Et il me pousse vers certains coins, vers certaines maisons humides, / vers des hôpitaux où les os sortent par la fenêtre, / vers certaines cordonneries à l’odeur de vinaigre, / vers de rues effroyables comme des crevasses. / Il y a des oiseaux couleur de soufre et d’horribles intestins / pendant aux portes des maisons que je hais.

Pablo Neruda, cité p. 634

En découvrant les recueils de nouvelles de cette autrice, j’ai été charmée par son sens de la narration et sa capacité à mêler macabre, luminosité et tréfonds de l’âme humaine. Et qui dit été dit plus de temps pour lire des pavés, alors je me suis attaquée à son œuvre la plus longue, le très acclamé roman Notre part de nuit, lauréat de plusieurs prix.

Il me tardait de pouvoir plonger à nouveau dans son univers par un format plus long qui laisserait le temps à son style et sa créativité de s’épanouir. Et je n’ai pas été déçue. Lire un récit horrifique est vraiment hors de ma zone confort( si j’occulte ma phase boulimique Stephen King à l’adolescence), mais j’ai été cueillie par la construction, la richesse et les nombreuses portes d’entrées de ce texte saisissant. Par contre âmes sensibles s’abstenir.

« Une telle lumière ce matin-là et le ciel limpide, à peine une tache blanche dans le bleu brûlant, plus semblable à une traînée de fumée qu’à un nuage. » p.13

En ouvrant les premières pages, on découvre un père et son jeune fils en cavale. La mère est décédée, le père gravement malade du cœur, et l’enfant fragile, convoquant un imaginaire de road trip post-apocalyptique. Puis l’histoire s’affine, et l’on comprend que Juan, le père, semble posséder un don un peu étrange, qu’il aurait transmis à son fils, Gaspar, et que certaines personnes malintentionnées convoitent. Nous sommes dans la narration par le biais de Juan, dont on sent la souffrance et l’urgence de régler cette situation avant une mort qu’il sent prochaine. Le décor de l’intrigue, une Argentine étouffée par la dictature militaire qui à sévi de 1976 à 1983, fait écho à la dramatique épreuve qui a récemment touché les deux protagonistes, le décès brutal de Rosario, la mère, et dont on sent le deuil les accabler.

Et alors que l’on pense s’installer dans une trame narrative haletante mais plutôt classique, Mariana Enriquez rebat les cartes. Deuxième partie, autre temporalité et autre voix, celle du docteur qui a « sauvé » Juan enfant en l’opérant. Puis arrive rapidement une nouvelle ellipse narrative.

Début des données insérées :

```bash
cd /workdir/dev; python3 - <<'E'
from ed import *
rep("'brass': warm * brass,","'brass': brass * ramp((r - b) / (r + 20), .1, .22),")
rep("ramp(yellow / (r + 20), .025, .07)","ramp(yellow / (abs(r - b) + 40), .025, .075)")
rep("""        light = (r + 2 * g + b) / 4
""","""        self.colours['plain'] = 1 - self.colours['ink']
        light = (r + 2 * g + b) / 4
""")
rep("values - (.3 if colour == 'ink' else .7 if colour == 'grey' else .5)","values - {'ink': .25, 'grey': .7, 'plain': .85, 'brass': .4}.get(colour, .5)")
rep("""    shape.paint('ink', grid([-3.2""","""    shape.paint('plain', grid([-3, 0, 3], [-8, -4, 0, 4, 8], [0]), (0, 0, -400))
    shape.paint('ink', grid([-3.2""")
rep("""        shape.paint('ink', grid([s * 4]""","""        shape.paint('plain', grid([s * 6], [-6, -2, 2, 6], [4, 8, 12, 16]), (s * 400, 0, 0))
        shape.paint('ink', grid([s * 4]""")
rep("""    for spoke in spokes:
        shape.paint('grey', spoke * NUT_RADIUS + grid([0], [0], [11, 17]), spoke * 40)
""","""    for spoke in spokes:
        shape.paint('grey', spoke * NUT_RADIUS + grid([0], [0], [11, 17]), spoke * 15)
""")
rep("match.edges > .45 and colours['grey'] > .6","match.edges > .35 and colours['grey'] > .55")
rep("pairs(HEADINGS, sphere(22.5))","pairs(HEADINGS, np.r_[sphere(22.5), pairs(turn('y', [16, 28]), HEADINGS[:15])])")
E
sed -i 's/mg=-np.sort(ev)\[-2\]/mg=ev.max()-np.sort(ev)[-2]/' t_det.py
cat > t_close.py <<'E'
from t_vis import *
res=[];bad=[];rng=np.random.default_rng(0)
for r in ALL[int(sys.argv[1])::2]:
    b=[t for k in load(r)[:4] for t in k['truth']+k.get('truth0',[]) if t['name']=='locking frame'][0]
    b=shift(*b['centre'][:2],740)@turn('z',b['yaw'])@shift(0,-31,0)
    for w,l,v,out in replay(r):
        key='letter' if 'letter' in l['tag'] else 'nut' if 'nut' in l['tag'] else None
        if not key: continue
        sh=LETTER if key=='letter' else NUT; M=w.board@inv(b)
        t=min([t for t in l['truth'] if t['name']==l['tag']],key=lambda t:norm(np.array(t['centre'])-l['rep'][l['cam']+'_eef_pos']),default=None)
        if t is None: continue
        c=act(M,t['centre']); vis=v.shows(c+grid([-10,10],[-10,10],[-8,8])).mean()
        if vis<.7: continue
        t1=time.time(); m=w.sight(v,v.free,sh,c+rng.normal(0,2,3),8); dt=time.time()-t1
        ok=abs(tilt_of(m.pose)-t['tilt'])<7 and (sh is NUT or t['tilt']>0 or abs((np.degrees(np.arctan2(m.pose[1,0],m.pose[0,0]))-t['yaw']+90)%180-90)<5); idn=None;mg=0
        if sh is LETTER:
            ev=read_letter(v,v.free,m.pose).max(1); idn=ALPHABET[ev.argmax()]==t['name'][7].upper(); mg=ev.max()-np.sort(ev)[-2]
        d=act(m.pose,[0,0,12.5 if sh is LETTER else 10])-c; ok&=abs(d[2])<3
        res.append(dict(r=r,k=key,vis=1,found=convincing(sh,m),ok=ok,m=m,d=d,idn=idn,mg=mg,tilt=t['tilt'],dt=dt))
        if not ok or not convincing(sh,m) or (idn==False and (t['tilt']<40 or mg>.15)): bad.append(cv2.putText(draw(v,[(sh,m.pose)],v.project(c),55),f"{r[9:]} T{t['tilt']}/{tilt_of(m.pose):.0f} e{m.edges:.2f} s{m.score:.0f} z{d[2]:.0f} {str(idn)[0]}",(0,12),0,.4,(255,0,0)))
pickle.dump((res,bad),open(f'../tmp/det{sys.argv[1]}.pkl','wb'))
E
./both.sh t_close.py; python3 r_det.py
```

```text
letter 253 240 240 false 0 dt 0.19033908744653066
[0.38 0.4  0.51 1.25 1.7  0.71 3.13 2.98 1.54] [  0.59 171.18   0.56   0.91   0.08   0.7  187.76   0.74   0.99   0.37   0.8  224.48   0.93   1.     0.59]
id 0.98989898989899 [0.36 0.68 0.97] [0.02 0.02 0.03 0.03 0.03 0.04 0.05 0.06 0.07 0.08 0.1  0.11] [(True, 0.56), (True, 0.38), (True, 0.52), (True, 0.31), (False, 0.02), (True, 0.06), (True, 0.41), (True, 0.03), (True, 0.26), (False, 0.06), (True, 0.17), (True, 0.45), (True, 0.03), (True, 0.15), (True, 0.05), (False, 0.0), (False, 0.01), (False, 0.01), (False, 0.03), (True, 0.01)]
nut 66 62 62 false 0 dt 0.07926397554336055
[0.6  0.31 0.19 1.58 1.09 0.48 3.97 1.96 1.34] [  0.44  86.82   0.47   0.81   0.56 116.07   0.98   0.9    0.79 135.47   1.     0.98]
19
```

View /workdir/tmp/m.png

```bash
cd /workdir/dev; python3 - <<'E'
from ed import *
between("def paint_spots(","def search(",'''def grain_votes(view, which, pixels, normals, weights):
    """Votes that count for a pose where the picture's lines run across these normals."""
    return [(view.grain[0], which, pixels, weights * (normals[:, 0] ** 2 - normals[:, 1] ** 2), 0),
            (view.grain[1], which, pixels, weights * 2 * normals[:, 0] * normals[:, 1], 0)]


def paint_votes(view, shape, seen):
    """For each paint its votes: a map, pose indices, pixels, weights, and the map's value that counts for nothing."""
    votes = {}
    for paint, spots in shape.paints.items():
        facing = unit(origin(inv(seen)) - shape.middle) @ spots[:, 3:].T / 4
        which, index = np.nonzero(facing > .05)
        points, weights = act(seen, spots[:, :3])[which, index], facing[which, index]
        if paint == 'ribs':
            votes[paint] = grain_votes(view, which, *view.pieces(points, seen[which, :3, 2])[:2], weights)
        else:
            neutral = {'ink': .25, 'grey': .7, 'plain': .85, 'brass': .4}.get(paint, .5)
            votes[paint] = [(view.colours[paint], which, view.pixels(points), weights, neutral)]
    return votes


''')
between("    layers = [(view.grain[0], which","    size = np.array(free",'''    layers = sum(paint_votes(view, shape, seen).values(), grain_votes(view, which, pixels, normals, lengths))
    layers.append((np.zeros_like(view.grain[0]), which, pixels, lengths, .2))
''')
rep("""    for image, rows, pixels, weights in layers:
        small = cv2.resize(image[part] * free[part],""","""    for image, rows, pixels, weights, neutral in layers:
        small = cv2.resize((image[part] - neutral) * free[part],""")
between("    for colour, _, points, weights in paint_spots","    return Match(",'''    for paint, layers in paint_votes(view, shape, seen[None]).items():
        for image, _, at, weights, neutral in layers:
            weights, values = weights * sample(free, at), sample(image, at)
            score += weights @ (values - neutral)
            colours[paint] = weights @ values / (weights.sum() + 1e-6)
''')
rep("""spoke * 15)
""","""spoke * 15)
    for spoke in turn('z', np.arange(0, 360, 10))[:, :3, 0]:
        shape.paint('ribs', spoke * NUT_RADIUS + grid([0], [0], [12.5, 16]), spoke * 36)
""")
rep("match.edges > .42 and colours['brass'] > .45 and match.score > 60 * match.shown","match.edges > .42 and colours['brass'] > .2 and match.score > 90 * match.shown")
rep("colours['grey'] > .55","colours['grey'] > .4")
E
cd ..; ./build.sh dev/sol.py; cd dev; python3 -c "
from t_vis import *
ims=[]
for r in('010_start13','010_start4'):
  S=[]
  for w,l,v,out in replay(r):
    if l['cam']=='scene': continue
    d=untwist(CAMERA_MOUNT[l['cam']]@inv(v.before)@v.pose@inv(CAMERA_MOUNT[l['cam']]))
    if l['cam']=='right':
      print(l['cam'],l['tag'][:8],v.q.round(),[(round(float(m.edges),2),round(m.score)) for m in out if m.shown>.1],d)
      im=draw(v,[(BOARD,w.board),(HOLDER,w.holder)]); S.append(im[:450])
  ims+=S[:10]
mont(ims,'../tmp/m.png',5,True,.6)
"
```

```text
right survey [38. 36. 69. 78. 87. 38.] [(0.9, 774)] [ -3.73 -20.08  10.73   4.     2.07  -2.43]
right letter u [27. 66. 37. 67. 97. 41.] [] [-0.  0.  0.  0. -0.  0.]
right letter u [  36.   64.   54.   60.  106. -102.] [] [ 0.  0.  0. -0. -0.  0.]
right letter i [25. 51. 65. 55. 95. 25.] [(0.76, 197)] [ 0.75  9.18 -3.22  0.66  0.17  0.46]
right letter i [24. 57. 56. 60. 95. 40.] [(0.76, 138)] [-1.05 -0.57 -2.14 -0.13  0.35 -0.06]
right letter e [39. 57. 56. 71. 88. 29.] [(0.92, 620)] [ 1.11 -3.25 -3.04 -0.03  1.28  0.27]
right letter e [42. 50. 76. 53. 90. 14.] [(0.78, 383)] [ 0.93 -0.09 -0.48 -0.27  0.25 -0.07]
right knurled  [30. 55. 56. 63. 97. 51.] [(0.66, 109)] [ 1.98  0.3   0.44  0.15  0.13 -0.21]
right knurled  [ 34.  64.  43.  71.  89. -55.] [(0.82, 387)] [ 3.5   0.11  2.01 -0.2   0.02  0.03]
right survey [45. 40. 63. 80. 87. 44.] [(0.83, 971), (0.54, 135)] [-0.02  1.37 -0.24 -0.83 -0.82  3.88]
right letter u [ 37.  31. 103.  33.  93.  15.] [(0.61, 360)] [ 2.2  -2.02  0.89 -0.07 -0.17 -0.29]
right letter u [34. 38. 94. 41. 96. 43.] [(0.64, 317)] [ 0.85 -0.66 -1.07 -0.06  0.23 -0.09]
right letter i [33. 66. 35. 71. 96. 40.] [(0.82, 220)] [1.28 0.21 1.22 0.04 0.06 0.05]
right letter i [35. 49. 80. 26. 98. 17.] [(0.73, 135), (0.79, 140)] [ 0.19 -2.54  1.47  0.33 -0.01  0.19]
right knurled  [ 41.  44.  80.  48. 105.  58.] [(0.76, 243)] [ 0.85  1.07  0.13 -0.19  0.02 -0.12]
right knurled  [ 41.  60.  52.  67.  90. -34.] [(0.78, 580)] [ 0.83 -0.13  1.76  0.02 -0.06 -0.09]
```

S’enchaînent ainsi des chapitres plus ou moins longs ( de quelques dizaines à plusieurs centaines de pages), qui zooment et dézooment sur cette histoire complexe, et nous donnent les clés tout en dévoilant de nouvelles portes inaccessibles. Un peu comme une lampe torche qui éclairerait les pièces effrayantes d’une maison hantée…C’est mené de main de maître, intrigant, on navigue dans les pensées et les époques avec une fluidité folle, bref vous l’aurez compris j’ai adoré la construction déroutante du récit. Il faut certes s’accrocher un peu au début, mais une fois que l’intrigue se révèle pleinement, on profite de cette richesse narrative et de ton. Je préfère d’ailleurs ne pas trop la dévoiler, pour laisser aux personnes tenté.es par le plaisir de se jeter à l’eau.

Là où ce roman est aussi une réussite, c’est dans la capacité de l’autrice à mêler fantastique et horreur avec des thématiques bien réelles . Une société occulte, des noms dits, des disparus sans laisser de trace, des chairs meurtries au plus haut degré…Autant de métaphores d’un système dictatorial d’une brutalité inouïe. La violence est partout dans le récit, qu’elle soit politique, fantastique, ou humaine. La magie est sombre, inquiétante, comme un fardeau que l’on porte. Les liens familiaux sont ambigus, et le récit ne rechigne pas sur le gore en convoquant des images particulièrement troublantes. C’est peut-être là que se situe mon seul bémol, certaines scènes sont vraiment violentes et mettent profondément mal à l’aise. Mais cela reste une lecture fascinante pour laquelle j’ai pris beaucoup de plaisir !

Je vais continuer l’exploration (après une petite pause pour m’en remettre) de cette autrice avec deux autres lectures, présentées ici.

Notre part de nuit, Mariana Enriquez. Traduit de l’espagnol (Argentine) par Anne Plantagenet.Editions du sous-sol, 2021.